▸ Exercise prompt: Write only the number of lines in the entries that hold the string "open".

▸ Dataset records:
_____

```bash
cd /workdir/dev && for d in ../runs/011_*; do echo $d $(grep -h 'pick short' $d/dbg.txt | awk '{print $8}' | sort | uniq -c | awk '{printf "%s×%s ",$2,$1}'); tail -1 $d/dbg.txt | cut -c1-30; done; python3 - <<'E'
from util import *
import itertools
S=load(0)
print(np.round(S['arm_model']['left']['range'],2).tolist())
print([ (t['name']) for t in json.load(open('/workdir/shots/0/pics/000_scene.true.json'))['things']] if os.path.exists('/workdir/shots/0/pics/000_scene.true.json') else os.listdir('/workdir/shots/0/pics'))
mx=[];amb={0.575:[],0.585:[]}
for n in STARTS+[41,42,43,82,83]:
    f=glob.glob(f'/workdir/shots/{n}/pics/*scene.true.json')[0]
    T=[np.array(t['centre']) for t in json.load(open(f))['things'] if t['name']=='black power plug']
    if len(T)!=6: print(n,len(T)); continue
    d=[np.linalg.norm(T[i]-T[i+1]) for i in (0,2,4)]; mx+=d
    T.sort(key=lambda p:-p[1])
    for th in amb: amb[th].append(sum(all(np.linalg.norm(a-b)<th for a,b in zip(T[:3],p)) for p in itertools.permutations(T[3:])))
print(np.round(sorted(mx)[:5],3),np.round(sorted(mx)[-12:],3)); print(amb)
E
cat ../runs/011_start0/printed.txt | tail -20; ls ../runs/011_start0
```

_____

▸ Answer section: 2